Tomato Problems Related to High Heat
When we have high temperatures we can experience problems with vegetable fruit set and quality. Tomatoes are one of the most common plants that we get questions about in the Extension Office.
Daytime temperatures over 90° F and night temperatures over 70° F reduce fruit set in tomatoes. Flowers die and drop due to a lack of pollination or the pollen not being viable.
Another problem with tomatoes during high temperatures is internal white tissue. The white tissue is only noticeable when the fruit is cut. The hard, white areas tend to be in the outer walls of the fruit, although it can also appear in the center of the fruit. High temperatures during the ripening period seem to trigger the symptoms. The darker red varieties are more resistant to this problem.

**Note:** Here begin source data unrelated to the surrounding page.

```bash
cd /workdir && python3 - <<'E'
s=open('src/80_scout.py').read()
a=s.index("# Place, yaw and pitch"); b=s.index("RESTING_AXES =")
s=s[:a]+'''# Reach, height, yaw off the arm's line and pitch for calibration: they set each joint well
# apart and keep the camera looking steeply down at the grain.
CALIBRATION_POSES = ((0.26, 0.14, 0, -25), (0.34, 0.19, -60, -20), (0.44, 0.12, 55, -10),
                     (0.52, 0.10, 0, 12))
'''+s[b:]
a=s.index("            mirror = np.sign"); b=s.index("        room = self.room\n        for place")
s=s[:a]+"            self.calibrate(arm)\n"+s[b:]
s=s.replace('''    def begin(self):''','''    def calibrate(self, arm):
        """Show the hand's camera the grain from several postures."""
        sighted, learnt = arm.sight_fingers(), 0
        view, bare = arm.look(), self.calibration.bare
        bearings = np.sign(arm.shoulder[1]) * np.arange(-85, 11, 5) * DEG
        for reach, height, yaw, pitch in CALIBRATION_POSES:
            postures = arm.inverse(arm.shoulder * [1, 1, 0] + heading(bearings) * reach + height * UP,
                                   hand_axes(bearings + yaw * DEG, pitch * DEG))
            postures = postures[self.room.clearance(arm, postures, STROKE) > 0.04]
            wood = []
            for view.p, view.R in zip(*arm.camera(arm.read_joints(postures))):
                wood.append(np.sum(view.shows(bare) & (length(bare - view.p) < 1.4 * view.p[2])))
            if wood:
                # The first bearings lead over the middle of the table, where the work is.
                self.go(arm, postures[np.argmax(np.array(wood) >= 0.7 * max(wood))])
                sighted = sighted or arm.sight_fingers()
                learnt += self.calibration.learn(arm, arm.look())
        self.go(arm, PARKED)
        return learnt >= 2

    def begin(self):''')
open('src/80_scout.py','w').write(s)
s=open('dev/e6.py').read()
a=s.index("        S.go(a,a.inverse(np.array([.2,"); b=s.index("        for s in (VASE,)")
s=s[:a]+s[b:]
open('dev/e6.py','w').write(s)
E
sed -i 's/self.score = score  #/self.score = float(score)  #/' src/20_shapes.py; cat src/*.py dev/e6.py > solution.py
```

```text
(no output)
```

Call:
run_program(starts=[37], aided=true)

Blossom end rot is a common problem on tomatoes related to calcium deficiency in the developing fruit. It is most often related to feast and famine when it comes to soil moisture. Blossom end rot is worsened by dry soils that don’t allow the calcium that is present in the soil to be in the soil solution and to be taken up by plant roots. Using an organic mulch can help keep the soil from becoming overly dry and help to reduce the incidence of blossom end rot.
As always, and especially during hot temperatures when you irrigate, make sure the garden soil is wetted to a depth of 6-8 inches. Poke a long-handled screwdriver into the soil until it becomes hard to push. Remove it from the soil and you can measure how deep the soil is wetted. With experience, you will know how long it takes to water your soil to the desired depth, once the top of the soil starts drying out.